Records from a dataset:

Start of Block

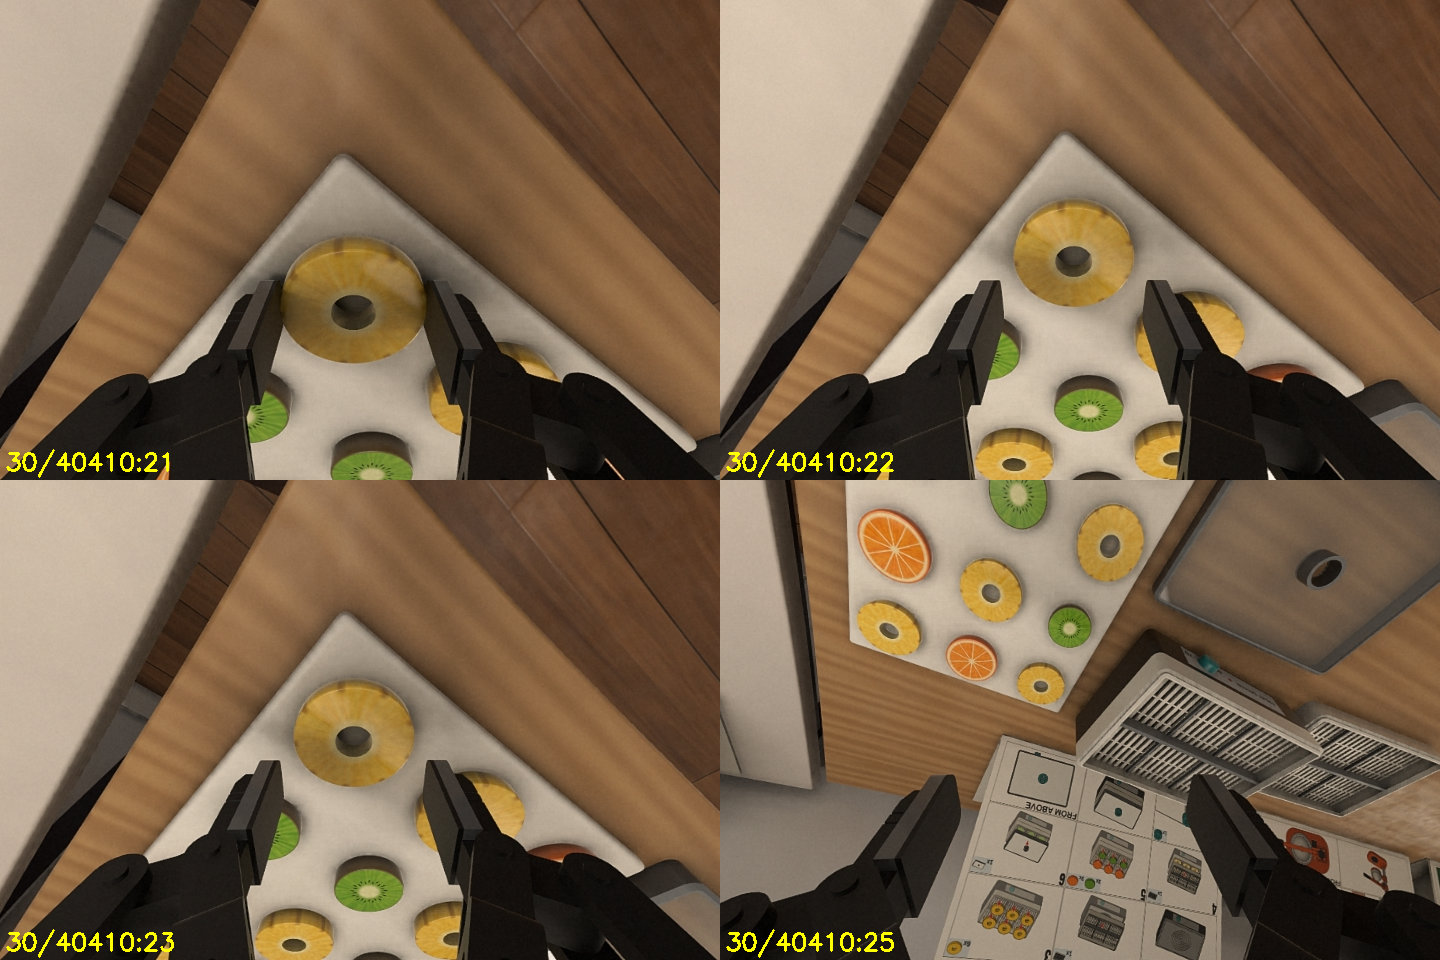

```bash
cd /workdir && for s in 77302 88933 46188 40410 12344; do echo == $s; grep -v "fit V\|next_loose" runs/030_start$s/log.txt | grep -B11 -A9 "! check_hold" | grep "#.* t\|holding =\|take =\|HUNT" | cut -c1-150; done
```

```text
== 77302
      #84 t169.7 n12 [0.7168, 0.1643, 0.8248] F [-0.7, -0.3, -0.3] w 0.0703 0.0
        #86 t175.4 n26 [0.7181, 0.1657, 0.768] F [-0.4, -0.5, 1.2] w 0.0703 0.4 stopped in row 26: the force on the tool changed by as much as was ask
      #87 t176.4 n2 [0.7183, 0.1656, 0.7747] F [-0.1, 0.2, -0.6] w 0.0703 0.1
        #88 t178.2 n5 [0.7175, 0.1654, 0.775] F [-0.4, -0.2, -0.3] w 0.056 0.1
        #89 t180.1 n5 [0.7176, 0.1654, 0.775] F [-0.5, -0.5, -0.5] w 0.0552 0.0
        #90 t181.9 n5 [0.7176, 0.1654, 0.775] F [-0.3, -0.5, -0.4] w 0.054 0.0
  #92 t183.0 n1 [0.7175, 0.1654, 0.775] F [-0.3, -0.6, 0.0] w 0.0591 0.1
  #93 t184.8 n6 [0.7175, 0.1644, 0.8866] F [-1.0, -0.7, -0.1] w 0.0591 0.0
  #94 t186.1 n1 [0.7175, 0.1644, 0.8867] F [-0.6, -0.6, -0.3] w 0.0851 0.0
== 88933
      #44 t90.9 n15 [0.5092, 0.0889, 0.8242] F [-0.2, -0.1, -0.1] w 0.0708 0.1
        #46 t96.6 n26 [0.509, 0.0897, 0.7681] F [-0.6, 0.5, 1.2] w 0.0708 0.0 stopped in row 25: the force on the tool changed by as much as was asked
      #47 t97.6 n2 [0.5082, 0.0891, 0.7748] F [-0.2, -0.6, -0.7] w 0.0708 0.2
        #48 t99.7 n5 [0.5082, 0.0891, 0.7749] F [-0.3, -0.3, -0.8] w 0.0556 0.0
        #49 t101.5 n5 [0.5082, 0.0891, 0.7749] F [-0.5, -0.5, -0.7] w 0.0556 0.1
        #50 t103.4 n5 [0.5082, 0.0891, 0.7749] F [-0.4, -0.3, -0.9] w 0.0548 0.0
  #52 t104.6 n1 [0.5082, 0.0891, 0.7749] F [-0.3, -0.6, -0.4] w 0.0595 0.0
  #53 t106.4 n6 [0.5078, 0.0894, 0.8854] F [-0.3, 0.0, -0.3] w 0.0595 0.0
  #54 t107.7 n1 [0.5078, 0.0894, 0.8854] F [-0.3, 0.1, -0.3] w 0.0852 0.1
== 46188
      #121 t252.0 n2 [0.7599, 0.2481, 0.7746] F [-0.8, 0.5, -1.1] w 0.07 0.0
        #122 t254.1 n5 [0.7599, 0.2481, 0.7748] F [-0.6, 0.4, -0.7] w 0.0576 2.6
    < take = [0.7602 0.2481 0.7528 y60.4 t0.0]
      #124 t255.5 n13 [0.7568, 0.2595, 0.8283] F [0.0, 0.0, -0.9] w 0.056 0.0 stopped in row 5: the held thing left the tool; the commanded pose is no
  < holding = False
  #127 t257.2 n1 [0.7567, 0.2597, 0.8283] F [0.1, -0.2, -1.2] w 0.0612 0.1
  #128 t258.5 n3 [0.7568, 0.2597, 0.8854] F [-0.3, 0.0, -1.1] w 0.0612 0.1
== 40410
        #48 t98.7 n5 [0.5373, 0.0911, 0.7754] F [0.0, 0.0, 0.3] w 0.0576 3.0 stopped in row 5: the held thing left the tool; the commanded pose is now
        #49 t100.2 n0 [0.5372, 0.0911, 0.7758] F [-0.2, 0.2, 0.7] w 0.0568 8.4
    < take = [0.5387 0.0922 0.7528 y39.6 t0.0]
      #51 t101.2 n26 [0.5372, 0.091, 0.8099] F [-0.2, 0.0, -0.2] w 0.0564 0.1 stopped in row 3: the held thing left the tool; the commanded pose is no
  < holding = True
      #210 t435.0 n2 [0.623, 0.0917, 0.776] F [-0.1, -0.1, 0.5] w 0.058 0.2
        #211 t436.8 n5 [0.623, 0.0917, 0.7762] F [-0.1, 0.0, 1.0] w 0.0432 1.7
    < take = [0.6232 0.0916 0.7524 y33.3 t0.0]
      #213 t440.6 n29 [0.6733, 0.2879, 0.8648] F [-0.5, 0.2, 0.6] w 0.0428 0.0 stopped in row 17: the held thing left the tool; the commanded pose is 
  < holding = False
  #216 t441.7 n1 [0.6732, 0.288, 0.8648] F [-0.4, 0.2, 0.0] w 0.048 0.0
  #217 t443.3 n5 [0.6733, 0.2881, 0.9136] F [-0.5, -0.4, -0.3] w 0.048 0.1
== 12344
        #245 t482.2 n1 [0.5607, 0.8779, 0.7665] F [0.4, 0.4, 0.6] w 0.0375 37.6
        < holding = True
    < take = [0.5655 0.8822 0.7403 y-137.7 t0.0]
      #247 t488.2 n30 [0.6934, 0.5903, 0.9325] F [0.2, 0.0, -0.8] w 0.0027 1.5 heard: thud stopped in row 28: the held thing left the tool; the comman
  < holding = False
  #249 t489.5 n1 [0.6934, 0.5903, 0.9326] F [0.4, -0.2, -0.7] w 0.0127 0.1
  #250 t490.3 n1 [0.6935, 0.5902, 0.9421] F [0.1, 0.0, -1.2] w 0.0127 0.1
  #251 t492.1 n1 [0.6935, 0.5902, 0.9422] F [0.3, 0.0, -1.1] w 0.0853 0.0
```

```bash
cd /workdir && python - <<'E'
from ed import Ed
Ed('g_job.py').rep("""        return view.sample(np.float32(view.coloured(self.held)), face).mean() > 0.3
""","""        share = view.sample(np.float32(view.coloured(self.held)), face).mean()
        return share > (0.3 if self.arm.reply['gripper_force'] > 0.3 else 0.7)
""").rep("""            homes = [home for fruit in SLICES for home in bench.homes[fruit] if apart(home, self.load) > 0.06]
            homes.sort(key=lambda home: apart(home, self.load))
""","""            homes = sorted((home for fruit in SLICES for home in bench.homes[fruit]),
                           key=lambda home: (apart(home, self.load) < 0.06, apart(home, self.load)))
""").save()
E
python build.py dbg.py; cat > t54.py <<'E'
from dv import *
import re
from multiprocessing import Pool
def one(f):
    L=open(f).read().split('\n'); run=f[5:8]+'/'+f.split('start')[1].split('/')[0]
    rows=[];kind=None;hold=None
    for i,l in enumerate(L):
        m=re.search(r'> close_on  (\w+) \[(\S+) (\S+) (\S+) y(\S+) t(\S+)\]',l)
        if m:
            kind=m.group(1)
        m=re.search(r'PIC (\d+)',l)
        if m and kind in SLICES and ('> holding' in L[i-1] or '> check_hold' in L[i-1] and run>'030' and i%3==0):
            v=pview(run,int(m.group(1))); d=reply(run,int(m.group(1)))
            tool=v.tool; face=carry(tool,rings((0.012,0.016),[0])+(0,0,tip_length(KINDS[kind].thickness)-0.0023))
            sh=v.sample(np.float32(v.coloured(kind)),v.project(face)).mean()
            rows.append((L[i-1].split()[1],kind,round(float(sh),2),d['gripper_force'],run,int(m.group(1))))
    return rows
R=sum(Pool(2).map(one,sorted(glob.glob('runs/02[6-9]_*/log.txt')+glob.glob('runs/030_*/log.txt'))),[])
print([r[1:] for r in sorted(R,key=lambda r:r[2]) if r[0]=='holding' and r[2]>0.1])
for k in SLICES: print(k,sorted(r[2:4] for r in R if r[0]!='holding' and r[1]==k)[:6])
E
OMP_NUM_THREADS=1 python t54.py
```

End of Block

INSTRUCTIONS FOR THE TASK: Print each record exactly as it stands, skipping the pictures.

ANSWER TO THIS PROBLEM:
```bash
cd /workdir && for s in 77302 88933 46188 40410 12344; do echo == $s; grep -v "fit V\|next_loose" runs/030_start$s/log.txt | grep -B11 -A9 "! check_hold" | grep "#.* t\|holding =\|take =\|HUNT" | cut -c1-150; done
```

```text
== 77302
      #84 t169.7 n12 [0.7168, 0.1643, 0.8248] F [-0.7, -0.3, -0.3] w 0.0703 0.0
        #86 t175.4 n26 [0.7181, 0.1657, 0.768] F [-0.4, -0.5, 1.2] w 0.0703 0.4 stopped in row 26: the force on the tool changed by as much as was ask
      #87 t176.4 n2 [0.7183, 0.1656, 0.7747] F [-0.1, 0.2, -0.6] w 0.0703 0.1
        #88 t178.2 n5 [0.7175, 0.1654, 0.775] F [-0.4, -0.2, -0.3] w 0.056 0.1
        #89 t180.1 n5 [0.7176, 0.1654, 0.775] F [-0.5, -0.5, -0.5] w 0.0552 0.0
        #90 t181.9 n5 [0.7176, 0.1654, 0.775] F [-0.3, -0.5, -0.4] w 0.054 0.0
  #92 t183.0 n1 [0.7175, 0.1654, 0.775] F [-0.3, -0.6, 0.0] w 0.0591 0.1
  #93 t184.8 n6 [0.7175, 0.1644, 0.8866] F [-1.0, -0.7, -0.1] w 0.0591 0.0
  #94 t186.1 n1 [0.7175, 0.1644, 0.8867] F [-0.6, -0.6, -0.3] w 0.0851 0.0
== 88933
      #44 t90.9 n15 [0.5092, 0.0889, 0.8242] F [-0.2, -0.1, -0.1] w 0.0708 0.1
        #46 t96.6 n26 [0.509, 0.0897, 0.7681] F [-0.6, 0.5, 1.2] w 0.0708 0.0 stopped in row 25: the force on the tool changed by as much as was asked
      #47 t97.6 n2 [0.5082, 0.0891, 0.7748] F [-0.2, -0.6, -0.7] w 0.0708 0.2
        #48 t99.7 n5 [0.5082, 0.0891, 0.7749] F [-0.3, -0.3, -0.8] w 0.0556 0.0
        #49 t101.5 n5 [0.5082, 0.0891, 0.7749] F [-0.5, -0.5, -0.7] w 0.0556 0.1
        #50 t103.4 n5 [0.5082, 0.0891, 0.7749] F [-0.4, -0.3, -0.9] w 0.0548 0.0
  #52 t104.6 n1 [0.5082, 0.0891, 0.7749] F [-0.3, -0.6, -0.4] w 0.0595 0.0
  #53 t106.4 n6 [0.5078, 0.0894, 0.8854] F [-0.3, 0.0, -0.3] w 0.0595 0.0
  #54 t107.7 n1 [0.5078, 0.0894, 0.8854] F [-0.3, 0.1, -0.3] w 0.0852 0.1
== 46188
      #121 t252.0 n2 [0.7599, 0.2481, 0.7746] F [-0.8, 0.5, -1.1] w 0.07 0.0
        #122 t254.1 n5 [0.7599, 0.2481, 0.7748] F [-0.6, 0.4, -0.7] w 0.0576 2.6
    < take = [0.7602 0.2481 0.7528 y60.4 t0.0]
      #124 t255.5 n13 [0.7568, 0.2595, 0.8283] F [0.0, 0.0, -0.9] w 0.056 0.0 stopped in row 5: the held thing left the tool; the commanded pose is no
  < holding = False
  #127 t257.2 n1 [0.7567, 0.2597, 0.8283] F [0.1, -0.2, -1.2] w 0.0612 0.1
  #128 t258.5 n3 [0.7568, 0.2597, 0.8854] F [-0.3, 0.0, -1.1] w 0.0612 0.1
== 40410
        #48 t98.7 n5 [0.5373, 0.0911, 0.7754] F [0.0, 0.0, 0.3] w 0.0576 3.0 stopped in row 5: the held thing left the tool; the commanded pose is now
        #49 t100.2 n0 [0.5372, 0.0911, 0.7758] F [-0.2, 0.2, 0.7] w 0.0568 8.4
    < take = [0.5387 0.0922 0.7528 y39.6 t0.0]
      #51 t101.2 n26 [0.5372, 0.091, 0.8099] F [-0.2, 0.0, -0.2] w 0.0564 0.1 stopped in row 3: the held thing left the tool; the commanded pose is no
  < holding = True
      #210 t435.0 n2 [0.623, 0.0917, 0.776] F [-0.1, -0.1, 0.5] w 0.058 0.2
        #211 t436.8 n5 [0.623, 0.0917, 0.7762] F [-0.1, 0.0, 1.0] w 0.0432 1.7
    < take = [0.6232 0.0916 0.7524 y33.3 t0.0]
      #213 t440.6 n29 [0.6733, 0.2879, 0.8648] F [-0.5, 0.2, 0.6] w 0.0428 0.0 stopped in row 17: the held thing left the tool; the commanded pose is 
  < holding = False
  #216 t441.7 n1 [0.6732, 0.288, 0.8648] F [-0.4, 0.2, 0.0] w 0.048 0.0
  #217 t443.3 n5 [0.6733, 0.2881, 0.9136] F [-0.5, -0.4, -0.3] w 0.048 0.1
== 12344
        #245 t482.2 n1 [0.5607, 0.8779, 0.7665] F [0.4, 0.4, 0.6] w 0.0375 37.6
        < holding = True
    < take = [0.5655 0.8822 0.7403 y-137.7 t0.0]
      #247 t488.2 n30 [0.6934, 0.5903, 0.9325] F [0.2, 0.0, -0.8] w 0.0027 1.5 heard: thud stopped in row 28: the held thing left the tool; the comman
  < holding = False
  #249 t489.5 n1 [0.6934, 0.5903, 0.9326] F [0.4, -0.2, -0.7] w 0.0127 0.1
  #250 t490.3 n1 [0.6935, 0.5902, 0.9421] F [0.1, 0.0, -1.2] w 0.0127 0.1
  #251 t492.1 n1 [0.6935, 0.5902, 0.9422] F [0.3, 0.0, -1.1] w 0.0853 0.0
```

```bash
cd /workdir && python - <<'E'
from ed import Ed
Ed('g_job.py').rep("""        return view.sample(np.float32(view.coloured(self.held)), face).mean() > 0.3
""","""        share = view.sample(np.float32(view.coloured(self.held)), face).mean()
        return share > (0.3 if self.arm.reply['gripper_force'] > 0.3 else 0.7)
""").rep("""            homes = [home for fruit in SLICES for home in bench.homes[fruit] if apart(home, self.load) > 0.06]
            homes.sort(key=lambda home: apart(home, self.load))
""","""            homes = sorted((home for fruit in SLICES for home in bench.homes[fruit]),
                           key=lambda home: (apart(home, self.load) < 0.06, apart(home, self.load)))
""").save()
E
python build.py dbg.py; cat > t54.py <<'E'
from dv import *
import re
from multiprocessing import Pool
def one(f):
    L=open(f).read().split('\n'); run=f[5:8]+'/'+f.split('start')[1].split('/')[0]
    rows=[];kind=None;hold=None
    for i,l in enumerate(L):
        m=re.search(r'> close_on  (\w+) \[(\S+) (\S+) (\S+) y(\S+) t(\S+)\]',l)
        if m:
            kind=m.group(1)
        m=re.search(r'PIC (\d+)',l)
        if m and kind in SLICES and ('> holding' in L[i-1] or '> check_hold' in L[i-1] and run>'030' and i%3==0):
            v=pview(run,int(m.group(1))); d=reply(run,int(m.group(1)))
            tool=v.tool; face=carry(tool,rings((0.012,0.016),[0])+(0,0,tip_length(KINDS[kind].thickness)-0.0023))
            sh=v.sample(np.float32(v.coloured(kind)),v.project(face)).mean()
            rows.append((L[i-1].split()[1],kind,round(float(sh),2),d['gripper_force'],run,int(m.group(1))))
    return rows
R=sum(Pool(2).map(one,sorted(glob.glob('runs/02[6-9]_*/log.txt')+glob.glob('runs/030_*/log.txt'))),[])
print([r[1:] for r in sorted(R,key=lambda r:r[2]) if r[0]=='holding' and r[2]>0.1])
for k in SLICES: print(k,sorted(r[2:4] for r in R if r[0]!='holding' and r[1]==k)[:6])
E
OMP_NUM_THREADS=1 python t54.py
```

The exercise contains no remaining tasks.